Why SVM?: When we have 2 categories in your dataset but no obvious linear classifier that separates them in a nice way we use support vector machines (SVM) Basically, the support machine transforms the given data from lower dimensional space to higher dimensional space to find the maximum marginal classifier (decision boundary) to classify them.
Explanation It starts with Bias Variance Trade-off in any classification problem or ML problem.
Taking an example of a 1-dimensional dataset e.g.Obess vs not Obsess wrt to the only weight of the person. Here we can choose the best threshold to classify those. But how do we choose the best threshold which separates the dataset properly?
To solve this dilemma we find maximum margins from both the classes and put the threshold which is called Maximum Margin Classifier. Basically a margin is the distance between to nearest observations.
The major drawback of Maximum Margin Classifier is they are very sensitive to any outlier which is close to the boundary of the other class. To mitigate this problem we must allow misclassification while choosing the decision boundary. This is what we called bias-variance trade-ff.
So when we allow the misclassifications, the distance between the observations and the threshold is called Soft Margin. How do we know which is best soft margin?
The answer is Cross Validation. That is nothing but try on your validation dataset using this given threshold.
We use these soft margins to determine the thresholds we are using a soft margin classifier aka Support Vector Classifier.
Support Vector are the observations in the training data which lie within the soft margin are called support vectors.
Properties of support Vector: When we have our observations in 1 dimensional then support vector classifier is a Point When the dataset is 2-dimensional then the support vector classifier is a 1-D line. When the dataset is 3-dimensional then support vector classifier is plane or 2-D plane. When we have higher dimensional we have support vectors as hyperplanes.
Support vectors are pretty cool as:
- They can handle basic outliers
- They can handle overlapping observations
BUT if the dataset contains a lot of overlap or difficult to separate the dataset in a given dimension, then no matter where we put our classifier we might get a lot of misclassification, THEN we use Support Vector Machine.
The basic institution is we transform the dataset into some higher-order function called Kernel functions then apply the classifier into that dimension to form a classifier boundary or Decision bounday. For eg: let say we have a lot of overlapping dataset into 1-D space where maximum margin classifier and support vector classifier fails. We may transform this dataset to at least 2-D space using a simple squared function (a simple Kernel function) for all the observation then we use apply maximum margin classifier to find the decision boundary.
The main ideas of SVM:
- Start with data in relatively low dimensional
- Move the data into a higher dimension
- Find the support vector classifier which classifies the data set into 2 groups
That's it!!!
How do we choose any particular Kernel Function? I think it depends on the application and dataset complexity. To make the transform mathematically possible the classifier uses to transform it wrt to each observation points against others and then it is used to find the decision boundary.

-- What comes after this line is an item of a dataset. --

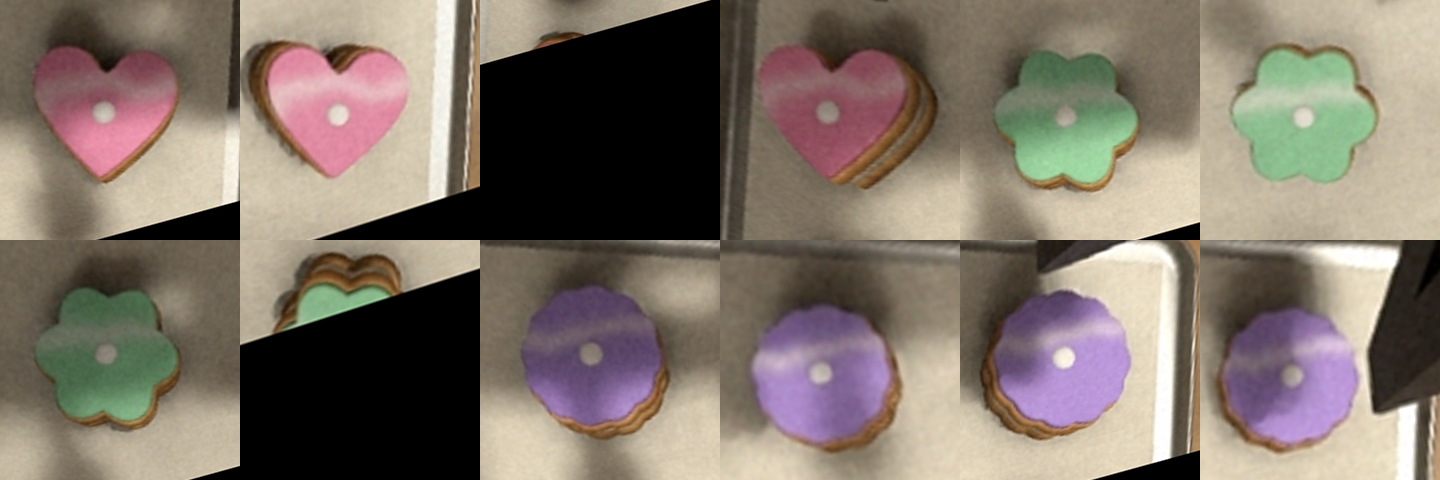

Note: another commonly used kernel is Radial Bais Kernel . Radial Basis Kernel finds the support vecotr classifier in infinite dimensions. I don't have more details about this kernel function as of now.
The Kernel Trick basically kernel function does not transform the complete dataset into a higher dimension because sometime it might overshoot the amount of computation and memory required to do so. Thus, the kernel trick reduces the computations by avoiding the math that transforms the data from low to high dimensions and it makes calculating relationships in the infinite dimensions used by Radial Bias Kernel to compute the bset classifier in infinite space.